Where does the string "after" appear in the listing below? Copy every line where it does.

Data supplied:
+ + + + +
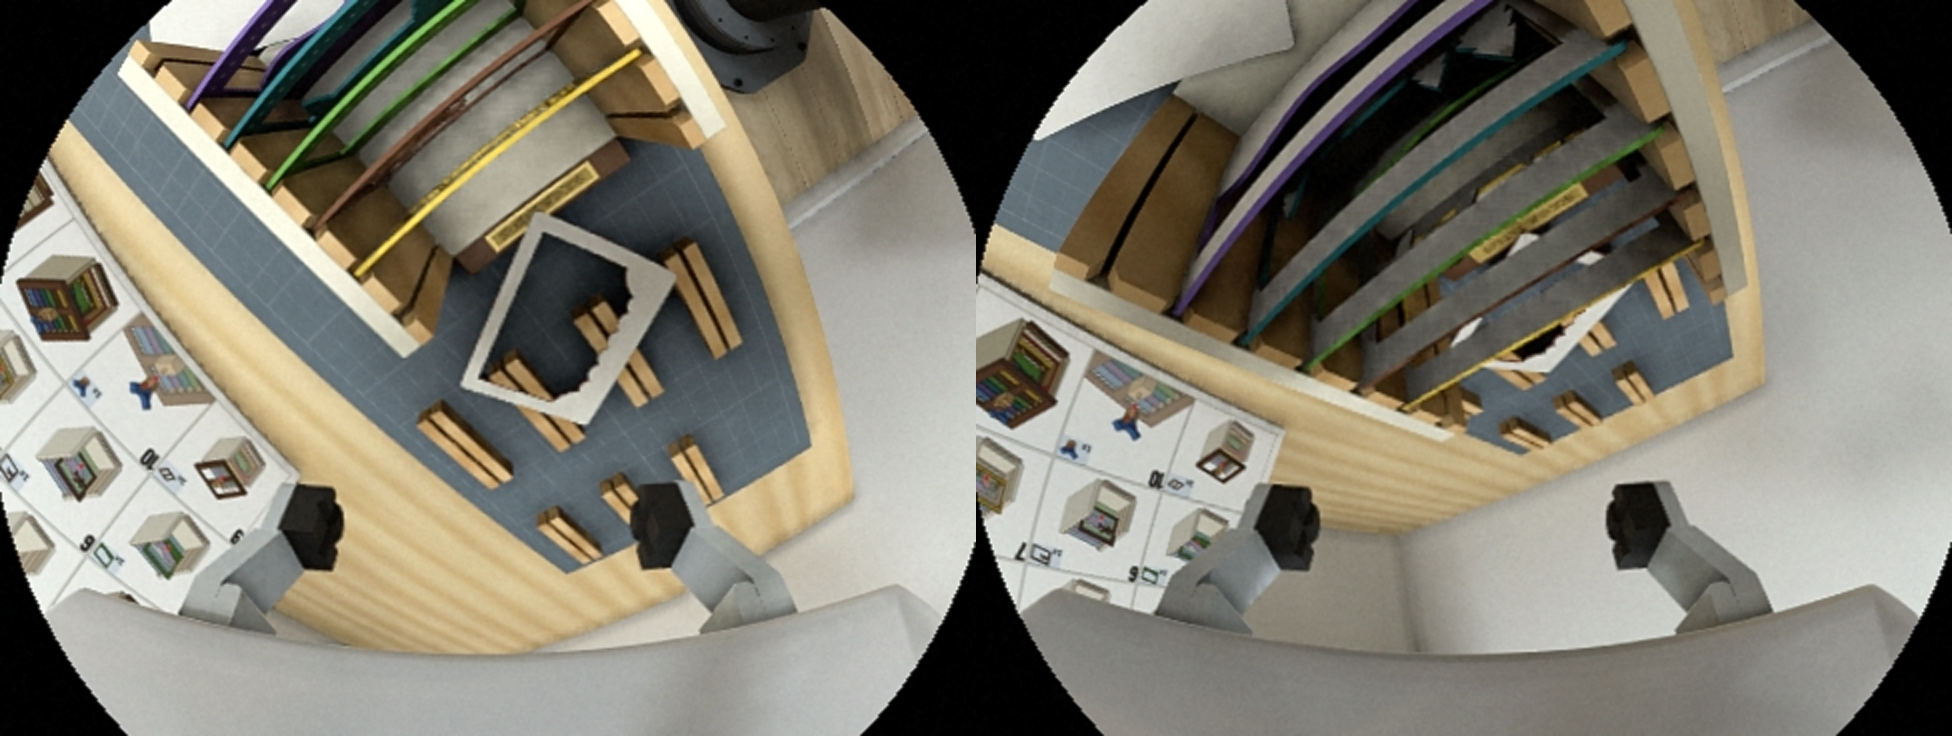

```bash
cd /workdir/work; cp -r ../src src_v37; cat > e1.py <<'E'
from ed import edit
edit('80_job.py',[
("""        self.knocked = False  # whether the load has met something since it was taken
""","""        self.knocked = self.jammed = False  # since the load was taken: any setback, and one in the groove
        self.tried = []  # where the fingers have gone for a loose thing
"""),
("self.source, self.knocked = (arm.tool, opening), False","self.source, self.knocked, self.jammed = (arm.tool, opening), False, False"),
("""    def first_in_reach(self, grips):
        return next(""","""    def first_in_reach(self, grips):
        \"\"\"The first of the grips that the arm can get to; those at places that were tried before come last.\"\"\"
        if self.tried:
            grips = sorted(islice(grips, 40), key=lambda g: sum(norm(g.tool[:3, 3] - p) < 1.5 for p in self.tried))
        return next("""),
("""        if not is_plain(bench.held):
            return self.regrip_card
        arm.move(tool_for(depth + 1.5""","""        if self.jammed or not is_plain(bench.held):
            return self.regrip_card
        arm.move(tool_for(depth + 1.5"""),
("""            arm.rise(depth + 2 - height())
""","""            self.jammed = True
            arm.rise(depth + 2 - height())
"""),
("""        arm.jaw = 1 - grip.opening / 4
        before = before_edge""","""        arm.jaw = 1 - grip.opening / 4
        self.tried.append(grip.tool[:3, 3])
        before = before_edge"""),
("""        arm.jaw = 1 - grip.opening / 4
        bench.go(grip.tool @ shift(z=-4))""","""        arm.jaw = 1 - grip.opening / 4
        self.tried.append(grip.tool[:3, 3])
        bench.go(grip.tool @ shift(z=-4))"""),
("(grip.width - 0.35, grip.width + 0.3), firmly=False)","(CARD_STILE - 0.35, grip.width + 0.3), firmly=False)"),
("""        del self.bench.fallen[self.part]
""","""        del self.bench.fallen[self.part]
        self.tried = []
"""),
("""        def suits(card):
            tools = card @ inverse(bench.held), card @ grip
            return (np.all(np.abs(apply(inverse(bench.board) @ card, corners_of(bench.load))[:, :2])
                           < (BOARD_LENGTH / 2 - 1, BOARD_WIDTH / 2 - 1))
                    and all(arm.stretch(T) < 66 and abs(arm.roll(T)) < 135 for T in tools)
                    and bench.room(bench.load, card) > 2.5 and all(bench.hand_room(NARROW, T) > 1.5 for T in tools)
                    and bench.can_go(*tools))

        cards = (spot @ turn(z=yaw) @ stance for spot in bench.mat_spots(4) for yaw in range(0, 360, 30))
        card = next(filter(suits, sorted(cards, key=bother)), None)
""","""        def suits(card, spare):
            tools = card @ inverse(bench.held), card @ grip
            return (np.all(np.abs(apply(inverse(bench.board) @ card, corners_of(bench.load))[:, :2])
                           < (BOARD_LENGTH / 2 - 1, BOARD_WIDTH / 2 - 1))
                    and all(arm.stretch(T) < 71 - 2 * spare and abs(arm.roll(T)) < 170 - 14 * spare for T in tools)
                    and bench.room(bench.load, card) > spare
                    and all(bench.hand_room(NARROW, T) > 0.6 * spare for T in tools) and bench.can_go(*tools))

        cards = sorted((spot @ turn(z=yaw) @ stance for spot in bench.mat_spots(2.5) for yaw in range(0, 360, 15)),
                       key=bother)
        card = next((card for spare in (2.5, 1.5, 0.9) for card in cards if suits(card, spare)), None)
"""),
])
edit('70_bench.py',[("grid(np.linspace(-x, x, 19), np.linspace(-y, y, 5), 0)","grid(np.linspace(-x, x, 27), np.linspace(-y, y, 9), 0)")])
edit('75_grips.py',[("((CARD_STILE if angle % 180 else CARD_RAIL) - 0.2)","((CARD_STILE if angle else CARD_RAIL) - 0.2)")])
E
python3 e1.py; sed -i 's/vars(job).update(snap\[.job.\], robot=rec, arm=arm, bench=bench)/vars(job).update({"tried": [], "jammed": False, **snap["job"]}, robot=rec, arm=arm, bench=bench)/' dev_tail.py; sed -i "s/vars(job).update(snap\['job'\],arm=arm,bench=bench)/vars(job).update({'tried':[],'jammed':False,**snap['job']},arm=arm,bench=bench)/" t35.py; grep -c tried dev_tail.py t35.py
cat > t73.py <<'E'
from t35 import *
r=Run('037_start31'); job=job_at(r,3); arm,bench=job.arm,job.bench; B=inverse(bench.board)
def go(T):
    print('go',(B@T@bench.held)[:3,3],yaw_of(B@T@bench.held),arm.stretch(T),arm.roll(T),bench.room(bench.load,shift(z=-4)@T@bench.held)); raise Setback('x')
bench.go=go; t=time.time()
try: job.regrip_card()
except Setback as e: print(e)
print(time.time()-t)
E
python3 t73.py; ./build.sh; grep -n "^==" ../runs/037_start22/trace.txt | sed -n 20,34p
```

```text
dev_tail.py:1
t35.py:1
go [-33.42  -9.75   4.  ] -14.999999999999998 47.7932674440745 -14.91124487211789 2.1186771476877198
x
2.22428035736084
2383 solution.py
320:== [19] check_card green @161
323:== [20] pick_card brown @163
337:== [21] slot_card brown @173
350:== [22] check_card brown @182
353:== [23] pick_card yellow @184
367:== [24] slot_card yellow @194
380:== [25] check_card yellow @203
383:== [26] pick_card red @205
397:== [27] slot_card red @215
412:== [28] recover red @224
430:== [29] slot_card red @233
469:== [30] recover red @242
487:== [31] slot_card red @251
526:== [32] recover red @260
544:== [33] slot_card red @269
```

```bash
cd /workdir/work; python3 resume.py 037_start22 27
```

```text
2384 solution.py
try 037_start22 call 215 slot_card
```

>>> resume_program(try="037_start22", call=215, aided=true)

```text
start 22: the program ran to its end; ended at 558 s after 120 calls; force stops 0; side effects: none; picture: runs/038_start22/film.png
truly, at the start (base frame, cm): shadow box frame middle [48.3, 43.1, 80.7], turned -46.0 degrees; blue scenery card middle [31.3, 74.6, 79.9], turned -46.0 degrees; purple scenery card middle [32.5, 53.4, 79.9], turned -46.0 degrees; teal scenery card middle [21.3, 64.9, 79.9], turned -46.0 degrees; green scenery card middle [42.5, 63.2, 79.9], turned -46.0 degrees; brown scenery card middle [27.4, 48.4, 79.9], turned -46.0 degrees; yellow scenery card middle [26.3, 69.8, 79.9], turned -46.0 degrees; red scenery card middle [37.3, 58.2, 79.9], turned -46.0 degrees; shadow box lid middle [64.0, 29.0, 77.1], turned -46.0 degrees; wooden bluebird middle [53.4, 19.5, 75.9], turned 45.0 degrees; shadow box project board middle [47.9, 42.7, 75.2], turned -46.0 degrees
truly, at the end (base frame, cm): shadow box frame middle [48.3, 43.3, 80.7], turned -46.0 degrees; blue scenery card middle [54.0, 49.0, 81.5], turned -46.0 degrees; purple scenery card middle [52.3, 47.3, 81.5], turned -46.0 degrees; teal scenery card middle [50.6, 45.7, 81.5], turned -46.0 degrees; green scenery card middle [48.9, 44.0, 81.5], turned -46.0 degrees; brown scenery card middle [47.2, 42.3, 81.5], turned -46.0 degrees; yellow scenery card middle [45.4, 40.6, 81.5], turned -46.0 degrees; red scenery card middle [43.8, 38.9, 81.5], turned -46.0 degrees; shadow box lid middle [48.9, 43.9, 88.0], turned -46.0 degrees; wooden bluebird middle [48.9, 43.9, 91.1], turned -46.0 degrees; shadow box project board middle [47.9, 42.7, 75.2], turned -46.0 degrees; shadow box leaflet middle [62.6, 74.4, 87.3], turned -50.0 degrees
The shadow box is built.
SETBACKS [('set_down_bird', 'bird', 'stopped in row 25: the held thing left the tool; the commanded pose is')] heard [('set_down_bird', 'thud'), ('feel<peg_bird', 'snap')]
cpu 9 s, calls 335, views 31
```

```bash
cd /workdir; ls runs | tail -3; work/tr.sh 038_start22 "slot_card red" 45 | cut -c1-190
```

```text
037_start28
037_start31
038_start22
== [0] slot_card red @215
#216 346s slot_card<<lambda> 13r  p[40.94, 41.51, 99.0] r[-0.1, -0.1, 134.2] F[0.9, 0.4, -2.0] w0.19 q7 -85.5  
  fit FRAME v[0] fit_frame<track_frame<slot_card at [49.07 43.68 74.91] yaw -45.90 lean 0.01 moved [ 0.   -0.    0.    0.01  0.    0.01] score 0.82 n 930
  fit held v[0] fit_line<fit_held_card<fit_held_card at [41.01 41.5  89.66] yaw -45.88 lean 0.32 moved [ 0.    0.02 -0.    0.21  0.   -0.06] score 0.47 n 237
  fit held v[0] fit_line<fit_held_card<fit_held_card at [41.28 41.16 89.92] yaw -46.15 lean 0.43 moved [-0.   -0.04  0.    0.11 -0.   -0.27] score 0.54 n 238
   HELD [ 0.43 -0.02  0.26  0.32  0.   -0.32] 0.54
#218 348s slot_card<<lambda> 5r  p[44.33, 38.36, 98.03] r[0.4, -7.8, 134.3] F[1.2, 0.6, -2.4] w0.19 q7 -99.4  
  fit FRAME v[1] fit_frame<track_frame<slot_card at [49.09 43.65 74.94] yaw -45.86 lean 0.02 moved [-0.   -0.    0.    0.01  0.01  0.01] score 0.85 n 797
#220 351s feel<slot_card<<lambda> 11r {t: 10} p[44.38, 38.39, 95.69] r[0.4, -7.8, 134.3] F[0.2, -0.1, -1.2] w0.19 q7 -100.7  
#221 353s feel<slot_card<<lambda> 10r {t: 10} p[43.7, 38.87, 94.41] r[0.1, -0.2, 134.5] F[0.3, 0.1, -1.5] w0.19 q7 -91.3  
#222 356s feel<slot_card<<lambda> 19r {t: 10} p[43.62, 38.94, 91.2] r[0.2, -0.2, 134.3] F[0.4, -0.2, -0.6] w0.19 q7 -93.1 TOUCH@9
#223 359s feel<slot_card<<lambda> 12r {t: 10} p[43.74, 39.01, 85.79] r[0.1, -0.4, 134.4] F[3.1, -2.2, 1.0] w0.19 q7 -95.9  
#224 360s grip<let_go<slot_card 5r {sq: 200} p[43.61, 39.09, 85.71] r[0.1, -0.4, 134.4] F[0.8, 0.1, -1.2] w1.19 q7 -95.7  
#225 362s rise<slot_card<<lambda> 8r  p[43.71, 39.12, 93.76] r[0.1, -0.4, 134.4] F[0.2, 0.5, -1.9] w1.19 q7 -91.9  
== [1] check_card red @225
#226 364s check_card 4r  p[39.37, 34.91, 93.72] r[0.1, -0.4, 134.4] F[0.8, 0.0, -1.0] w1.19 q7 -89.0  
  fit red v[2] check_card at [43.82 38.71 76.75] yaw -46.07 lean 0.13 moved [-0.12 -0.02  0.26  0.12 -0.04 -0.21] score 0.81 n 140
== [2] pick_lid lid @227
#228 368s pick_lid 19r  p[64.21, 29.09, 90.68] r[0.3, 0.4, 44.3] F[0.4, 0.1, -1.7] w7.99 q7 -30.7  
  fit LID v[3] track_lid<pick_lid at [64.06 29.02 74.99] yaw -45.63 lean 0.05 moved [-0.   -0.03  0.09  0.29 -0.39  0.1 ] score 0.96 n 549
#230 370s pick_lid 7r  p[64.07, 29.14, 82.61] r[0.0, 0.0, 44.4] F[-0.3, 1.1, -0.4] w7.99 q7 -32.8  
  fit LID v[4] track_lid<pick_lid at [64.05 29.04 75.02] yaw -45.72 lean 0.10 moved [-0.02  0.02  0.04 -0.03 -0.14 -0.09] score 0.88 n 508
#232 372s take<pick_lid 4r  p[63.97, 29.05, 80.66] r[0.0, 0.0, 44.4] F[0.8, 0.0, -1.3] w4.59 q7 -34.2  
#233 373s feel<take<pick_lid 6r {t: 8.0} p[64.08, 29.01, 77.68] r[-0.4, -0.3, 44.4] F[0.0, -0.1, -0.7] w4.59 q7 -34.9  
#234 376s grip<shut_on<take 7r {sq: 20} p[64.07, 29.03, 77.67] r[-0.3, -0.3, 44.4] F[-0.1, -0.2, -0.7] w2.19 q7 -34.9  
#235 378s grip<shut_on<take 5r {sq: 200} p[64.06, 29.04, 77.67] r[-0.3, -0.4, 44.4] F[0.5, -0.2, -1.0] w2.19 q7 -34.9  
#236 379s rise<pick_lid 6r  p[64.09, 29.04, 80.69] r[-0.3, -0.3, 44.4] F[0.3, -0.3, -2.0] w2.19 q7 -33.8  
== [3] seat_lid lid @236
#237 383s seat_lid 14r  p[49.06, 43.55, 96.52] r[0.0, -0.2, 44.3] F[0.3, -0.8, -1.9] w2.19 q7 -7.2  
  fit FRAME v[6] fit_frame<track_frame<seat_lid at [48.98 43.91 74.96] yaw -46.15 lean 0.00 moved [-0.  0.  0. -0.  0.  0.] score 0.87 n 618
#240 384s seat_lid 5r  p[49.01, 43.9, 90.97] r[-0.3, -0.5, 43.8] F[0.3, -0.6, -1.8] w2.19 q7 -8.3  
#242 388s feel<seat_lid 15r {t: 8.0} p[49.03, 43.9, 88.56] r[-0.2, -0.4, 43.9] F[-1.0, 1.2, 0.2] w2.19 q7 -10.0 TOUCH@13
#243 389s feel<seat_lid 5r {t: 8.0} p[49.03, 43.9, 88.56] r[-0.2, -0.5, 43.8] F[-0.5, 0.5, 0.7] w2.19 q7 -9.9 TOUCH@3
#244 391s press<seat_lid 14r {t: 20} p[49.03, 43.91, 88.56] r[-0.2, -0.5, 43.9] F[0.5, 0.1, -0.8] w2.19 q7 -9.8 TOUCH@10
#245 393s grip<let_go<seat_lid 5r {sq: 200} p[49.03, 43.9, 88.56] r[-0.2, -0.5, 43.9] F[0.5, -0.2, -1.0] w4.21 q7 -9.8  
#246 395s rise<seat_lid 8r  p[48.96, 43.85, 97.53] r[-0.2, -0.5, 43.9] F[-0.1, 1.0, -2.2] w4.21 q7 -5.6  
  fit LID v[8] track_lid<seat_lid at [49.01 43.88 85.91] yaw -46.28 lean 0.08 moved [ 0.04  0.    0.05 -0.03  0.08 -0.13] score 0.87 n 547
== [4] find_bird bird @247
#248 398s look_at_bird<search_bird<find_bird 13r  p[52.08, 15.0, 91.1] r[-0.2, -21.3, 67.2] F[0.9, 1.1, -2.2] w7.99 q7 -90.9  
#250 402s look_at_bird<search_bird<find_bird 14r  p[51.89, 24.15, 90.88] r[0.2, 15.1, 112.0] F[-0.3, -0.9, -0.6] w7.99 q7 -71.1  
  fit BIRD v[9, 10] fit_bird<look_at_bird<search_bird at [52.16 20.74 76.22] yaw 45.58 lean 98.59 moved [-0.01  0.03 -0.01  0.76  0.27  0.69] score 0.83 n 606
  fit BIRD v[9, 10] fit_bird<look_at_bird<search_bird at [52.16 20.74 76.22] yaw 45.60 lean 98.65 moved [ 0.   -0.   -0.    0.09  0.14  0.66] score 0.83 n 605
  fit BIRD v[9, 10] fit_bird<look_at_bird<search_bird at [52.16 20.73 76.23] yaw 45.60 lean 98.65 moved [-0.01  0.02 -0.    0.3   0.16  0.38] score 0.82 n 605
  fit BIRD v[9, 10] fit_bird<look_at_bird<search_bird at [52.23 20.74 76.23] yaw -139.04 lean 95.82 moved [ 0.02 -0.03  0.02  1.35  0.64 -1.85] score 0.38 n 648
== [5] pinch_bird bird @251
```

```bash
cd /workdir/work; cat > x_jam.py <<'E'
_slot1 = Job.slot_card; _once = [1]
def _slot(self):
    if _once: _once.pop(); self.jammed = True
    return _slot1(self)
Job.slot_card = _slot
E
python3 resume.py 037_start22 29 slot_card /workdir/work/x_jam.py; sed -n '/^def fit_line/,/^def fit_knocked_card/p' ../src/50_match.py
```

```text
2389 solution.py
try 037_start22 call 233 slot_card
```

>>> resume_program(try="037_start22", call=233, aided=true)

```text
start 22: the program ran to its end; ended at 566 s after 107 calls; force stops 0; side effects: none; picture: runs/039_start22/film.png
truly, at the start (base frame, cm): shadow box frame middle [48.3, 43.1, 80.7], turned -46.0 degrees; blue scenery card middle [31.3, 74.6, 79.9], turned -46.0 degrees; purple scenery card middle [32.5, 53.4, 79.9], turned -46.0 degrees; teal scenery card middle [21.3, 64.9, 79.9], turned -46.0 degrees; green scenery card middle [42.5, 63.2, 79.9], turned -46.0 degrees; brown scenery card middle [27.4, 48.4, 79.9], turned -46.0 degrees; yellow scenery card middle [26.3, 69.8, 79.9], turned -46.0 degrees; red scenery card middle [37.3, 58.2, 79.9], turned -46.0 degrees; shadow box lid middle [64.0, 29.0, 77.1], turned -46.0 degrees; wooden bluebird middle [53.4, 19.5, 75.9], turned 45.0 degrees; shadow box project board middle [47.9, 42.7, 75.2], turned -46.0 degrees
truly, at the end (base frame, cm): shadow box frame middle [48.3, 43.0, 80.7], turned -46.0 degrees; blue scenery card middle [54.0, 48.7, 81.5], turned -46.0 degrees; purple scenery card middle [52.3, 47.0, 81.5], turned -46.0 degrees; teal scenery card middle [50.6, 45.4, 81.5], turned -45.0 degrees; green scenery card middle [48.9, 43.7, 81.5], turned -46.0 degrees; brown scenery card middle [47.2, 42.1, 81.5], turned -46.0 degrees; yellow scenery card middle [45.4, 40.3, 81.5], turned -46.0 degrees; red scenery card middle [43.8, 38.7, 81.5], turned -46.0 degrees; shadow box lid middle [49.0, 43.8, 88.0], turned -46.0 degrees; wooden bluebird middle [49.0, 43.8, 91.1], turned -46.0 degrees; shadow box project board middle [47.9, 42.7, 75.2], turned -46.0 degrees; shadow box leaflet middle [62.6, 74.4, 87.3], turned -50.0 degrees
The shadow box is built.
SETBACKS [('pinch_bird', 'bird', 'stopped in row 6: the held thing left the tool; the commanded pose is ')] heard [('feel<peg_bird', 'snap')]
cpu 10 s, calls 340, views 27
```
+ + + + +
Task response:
start 22: the program ran to its end; ended at 558 s after 120 calls; force stops 0; side effects: none; picture: runs/038_start22/film.png
start 22: the program ran to its end; ended at 566 s after 107 calls; force stops 0; side effects: none; picture: runs/039_start22/film.png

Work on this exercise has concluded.